- 大川 美津子
- ミックMIC教育研究所 ミック幼児教室 代表
- 東京都
- 塾講師
対象:子供の教育・受験
小学校受験では、ペーパーテスト・行動観察・運動・絵画・制作・指示行動など試験の形式は違っても、
出題が全て「先生のお話」という音声言語を通して行われるという共通性があります。
そのため家庭における主に1対1での関係の中で育まれた聴く力を、集団の中でも聴けるようにしていくことが、
私ども幼児教室での重要かつ最も根幹をなす取り組みの1つになります。
「音」として1瞬で消え去ってしまう言葉を、一度頭にしっかりと溜めるイメージで聴き取り、
そのうえで行動するということを早期に習慣化することがとても大切になるのです。
今回は、小学校受験における「聴き取りの力」の重要性とその習得の方法を紹介します。
「お話を集中してしっかりと聴き取る」ための土台作り
まず必要なのは、いろいろな言葉(主に名詞)や指示に使われる言葉を
動詞・形容詞を含めたくさん身につけていることです。
英語の勉強でも、単語を全く知らない状態では「お話を聴く」という状態どころではありません。
同様に、小学校受験における「聞き取りの力」を身につける基礎的な段階では
まず、単語レベルでの語彙の習得が必要となります。
では、どのように名詞・動詞・形容詞などを子供達に身につけさせていくのでしょうか?
幼児教室では、「短文の復唱」・「なぞなぞ」・「絵本」・「発表」なども取り入れて、常に工夫を凝らした授業を通して、
子供達が楽しみながら自然と語彙を増やせるような指導を行っています。
ただ機械的に物の写真を見せて言葉を覚えこませていくのでは、その後の「聴き取り」という段階に行く前に、
苦手意識や拒絶反応といったマイナスの状態が出てきてしまいます。
徐々に、自然に語彙を増やしながら、集中してしっかりと聴き取ることができるように、
教える側が常に工夫を凝らした指導をしていく必要があります。
小学校受験準備の早期段階やどうしても「聴き取り」が苦手な場合には
年少の入塾後間もない子供達や、どうしても聴き取りが苦手という子供には、
「身近な生活音」や「楽器」、あるいは「鳥や動物などの鳴き声」をテープやCDを使って聞かせる
ということも教室では行っています。
言葉よりも分かりやすい音でまず、興味を持たせ、「音」そのものに注意を向ける習慣をつけることで、
「聴き取り」への集中度が高まります。
また、楽器の音がいくつ鳴ったのかを聴きとるトレーニングも、
集中力を高めながら「聴く」ということの習慣化に効果があります。
「お話」を聴き取る力をつけるために
物の名前や言葉などがある程度身についてきたら、徐々に主語と述語がある短文を聞き取り&復唱させ、
その中に、さらに知らない言葉なども織り交ぜていきます。
言葉を増やす工夫を一方で行いながら、聴くことに集中する訓練を並行して行っていきます。
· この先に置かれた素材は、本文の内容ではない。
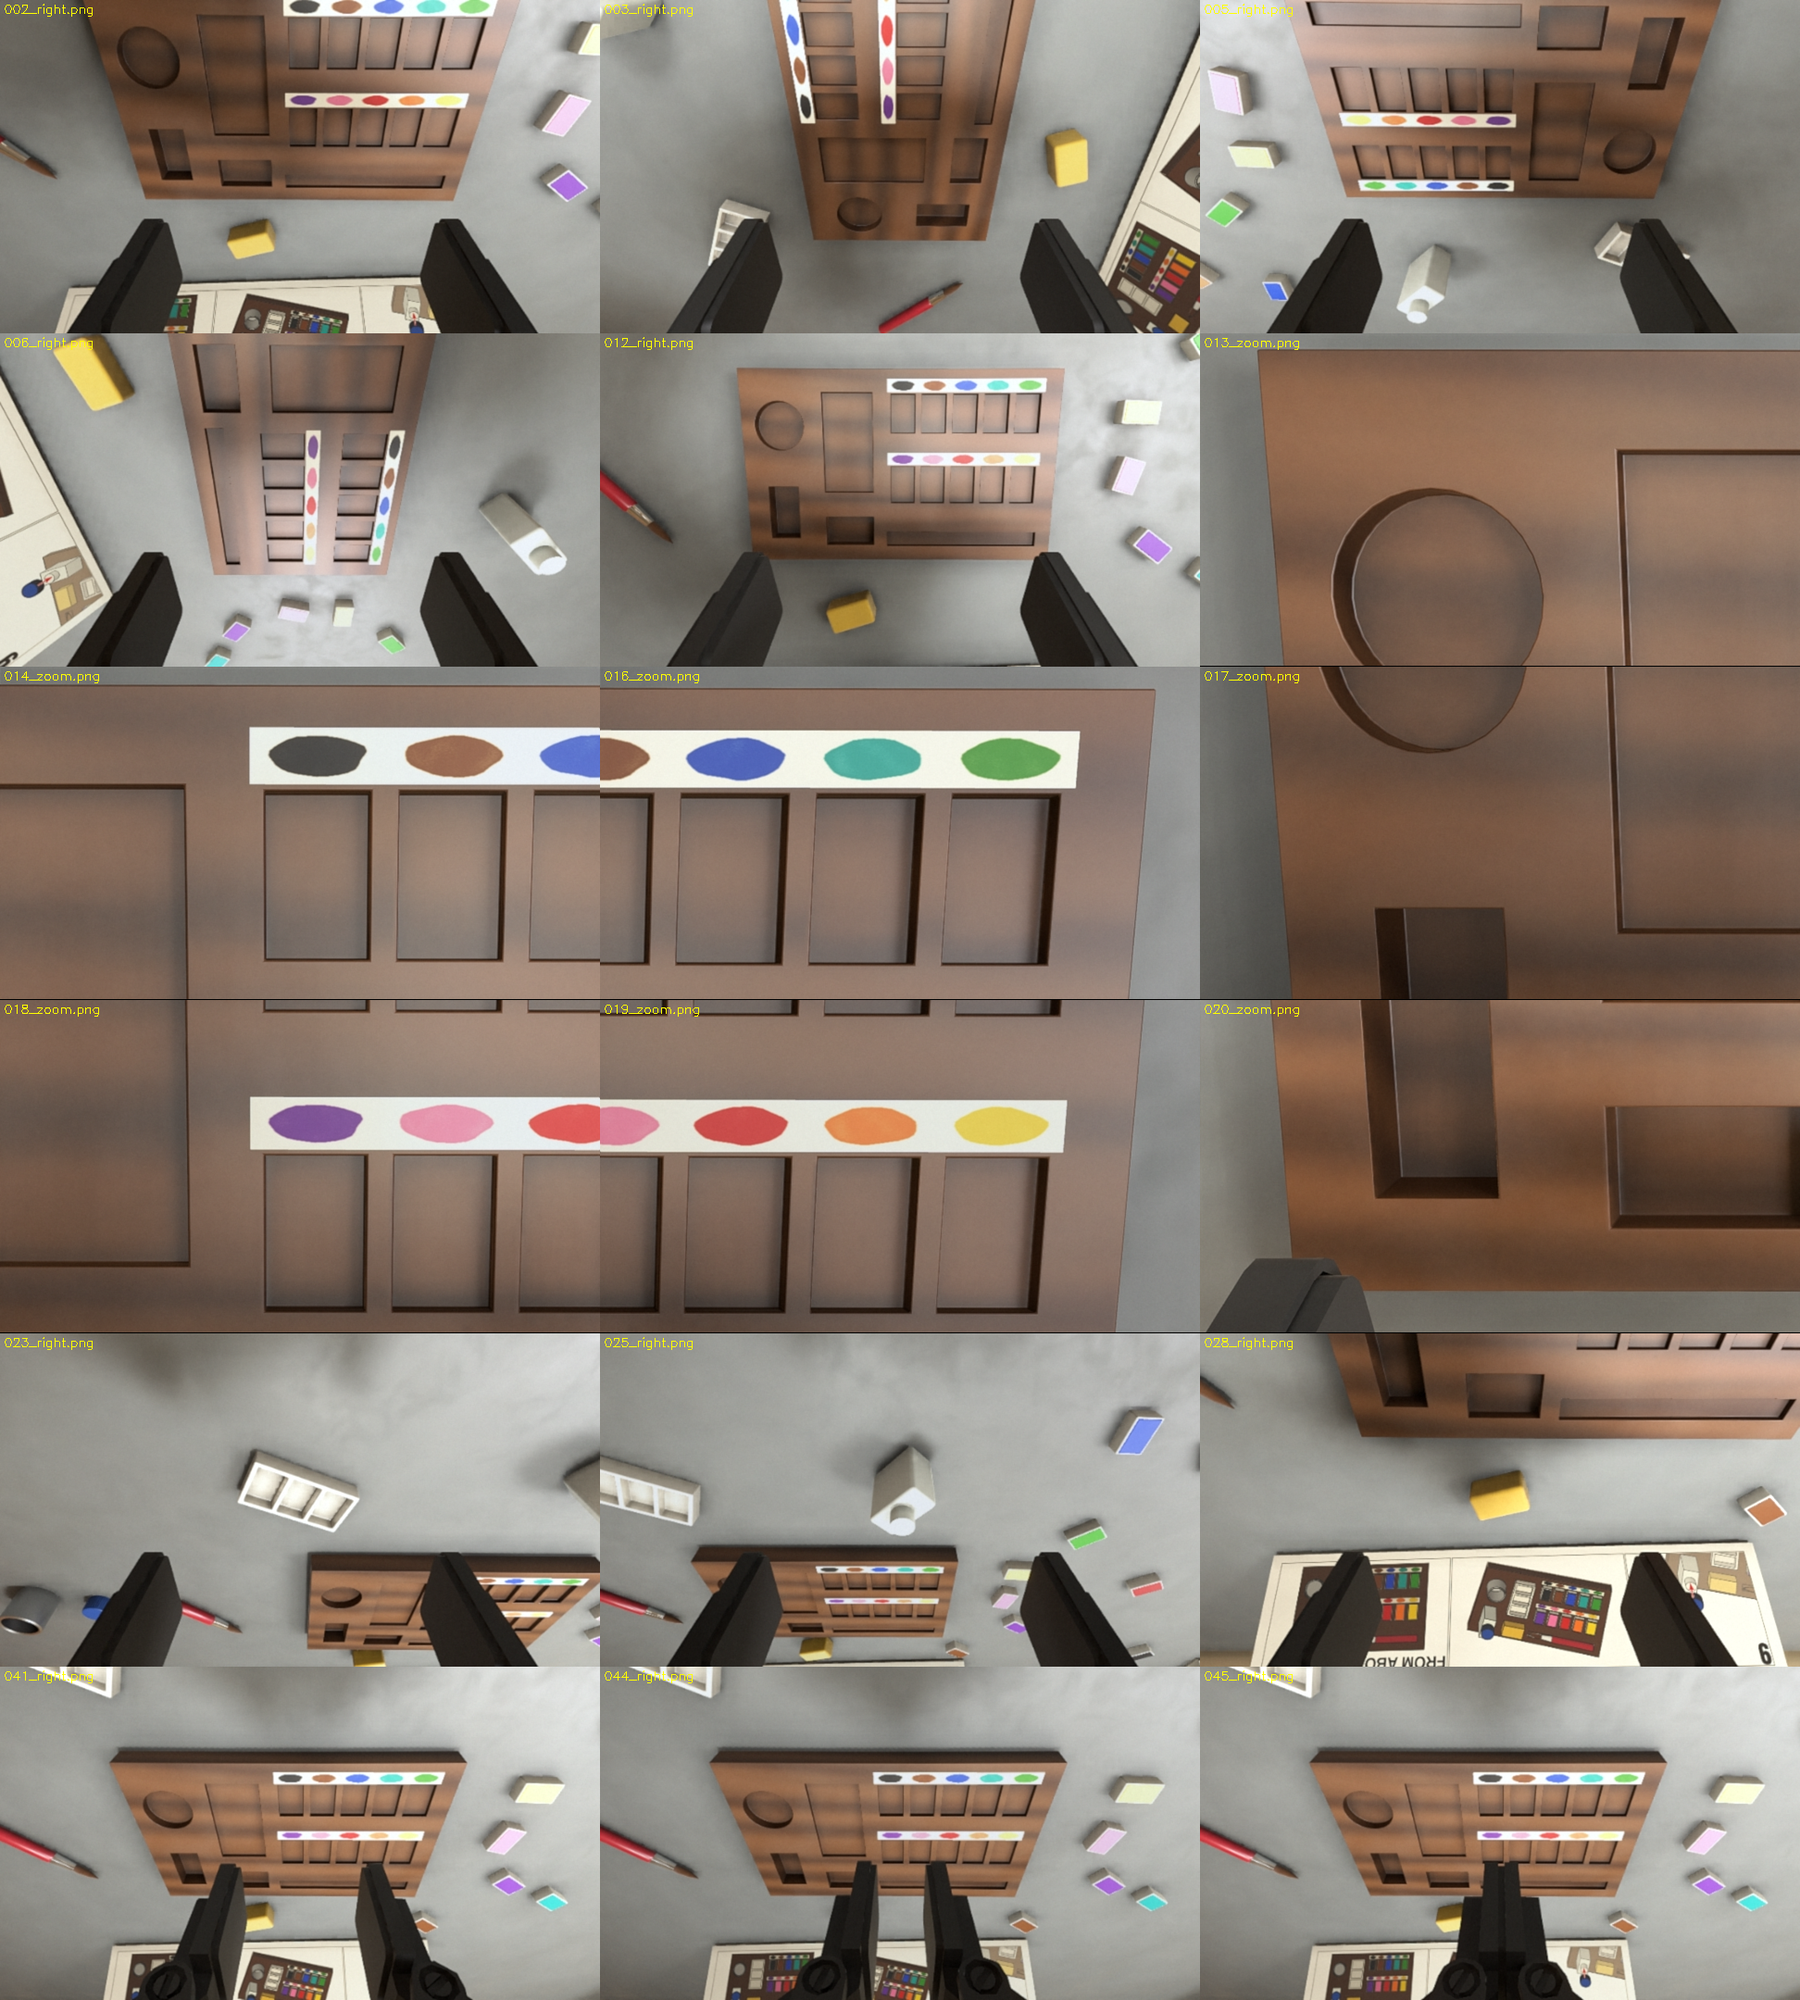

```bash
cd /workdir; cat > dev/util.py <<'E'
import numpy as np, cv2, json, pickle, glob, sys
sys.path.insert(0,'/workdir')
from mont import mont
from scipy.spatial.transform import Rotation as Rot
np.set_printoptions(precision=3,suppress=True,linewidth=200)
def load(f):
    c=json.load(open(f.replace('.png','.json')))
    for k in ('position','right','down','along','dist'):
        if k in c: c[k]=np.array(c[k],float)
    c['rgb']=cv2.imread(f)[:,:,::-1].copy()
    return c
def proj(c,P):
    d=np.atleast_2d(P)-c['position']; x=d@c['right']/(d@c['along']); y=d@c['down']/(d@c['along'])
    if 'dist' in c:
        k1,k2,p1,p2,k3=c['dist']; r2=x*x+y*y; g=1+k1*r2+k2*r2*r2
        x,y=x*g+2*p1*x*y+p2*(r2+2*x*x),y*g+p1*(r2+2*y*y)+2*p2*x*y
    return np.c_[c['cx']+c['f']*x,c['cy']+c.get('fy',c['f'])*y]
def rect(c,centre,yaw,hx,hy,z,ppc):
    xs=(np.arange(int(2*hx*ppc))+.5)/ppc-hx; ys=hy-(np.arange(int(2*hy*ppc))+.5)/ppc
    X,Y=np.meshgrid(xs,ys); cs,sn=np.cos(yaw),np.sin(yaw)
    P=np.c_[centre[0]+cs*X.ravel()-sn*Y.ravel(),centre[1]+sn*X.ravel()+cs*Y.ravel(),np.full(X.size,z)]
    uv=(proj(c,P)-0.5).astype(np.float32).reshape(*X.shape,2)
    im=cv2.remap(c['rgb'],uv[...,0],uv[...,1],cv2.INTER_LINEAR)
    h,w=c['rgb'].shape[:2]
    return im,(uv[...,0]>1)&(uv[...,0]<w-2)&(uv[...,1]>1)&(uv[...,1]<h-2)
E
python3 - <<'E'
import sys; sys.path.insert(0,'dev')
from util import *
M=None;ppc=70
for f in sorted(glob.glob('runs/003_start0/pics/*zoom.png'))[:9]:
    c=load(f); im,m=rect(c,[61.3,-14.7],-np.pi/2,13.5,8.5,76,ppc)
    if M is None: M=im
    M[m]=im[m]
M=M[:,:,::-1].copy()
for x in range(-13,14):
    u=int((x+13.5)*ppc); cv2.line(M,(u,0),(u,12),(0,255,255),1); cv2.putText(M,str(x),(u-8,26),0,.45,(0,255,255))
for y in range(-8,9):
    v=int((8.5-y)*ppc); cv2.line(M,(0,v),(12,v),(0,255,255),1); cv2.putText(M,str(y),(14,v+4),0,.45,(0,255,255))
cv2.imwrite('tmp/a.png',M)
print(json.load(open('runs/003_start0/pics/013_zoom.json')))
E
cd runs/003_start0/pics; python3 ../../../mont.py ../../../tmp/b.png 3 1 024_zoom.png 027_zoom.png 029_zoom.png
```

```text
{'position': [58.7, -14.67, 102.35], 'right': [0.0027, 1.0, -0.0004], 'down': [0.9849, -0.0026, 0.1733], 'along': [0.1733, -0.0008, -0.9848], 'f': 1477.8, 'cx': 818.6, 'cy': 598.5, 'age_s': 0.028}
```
意味が分からない言葉や、知らない言葉が出てきたときに
「○○ってなぁに?」と途中で口をはさむことが多かった子供も、まず「最後まで聴く」、
そして、前後関係などを頼りに意味を「推理して考える」、ということができるようになります。
それは例えば、大人にとって英語の文章を読んだ時に、わからない単語が
一つ二つ出てきても、大まかな意味が理解できることと似ているのです。
「聴き取りの力」は小学校受験の土俵にあがる第一歩!
このように、「聴き取りの力」を身につけるということは、
子供にとって「人の話を聴く」という将来あたりまえとされることの習慣化であり、
かつ、沢山の語彙を習得して「正しい日本語」の使い方を学んでいく大切なプロセスでもあります。
また、そのように考えると入学後集団生活の中で学ぶにあたり、
まず人の話をしっかりと聴けるかどうかを学校側が大変重視して考査を行っている、
という現状も理解できると思います。
したがって、「しっかりと聴く力」をつけることは小学校受験に向かうにあたって、最初の一歩であると言えます。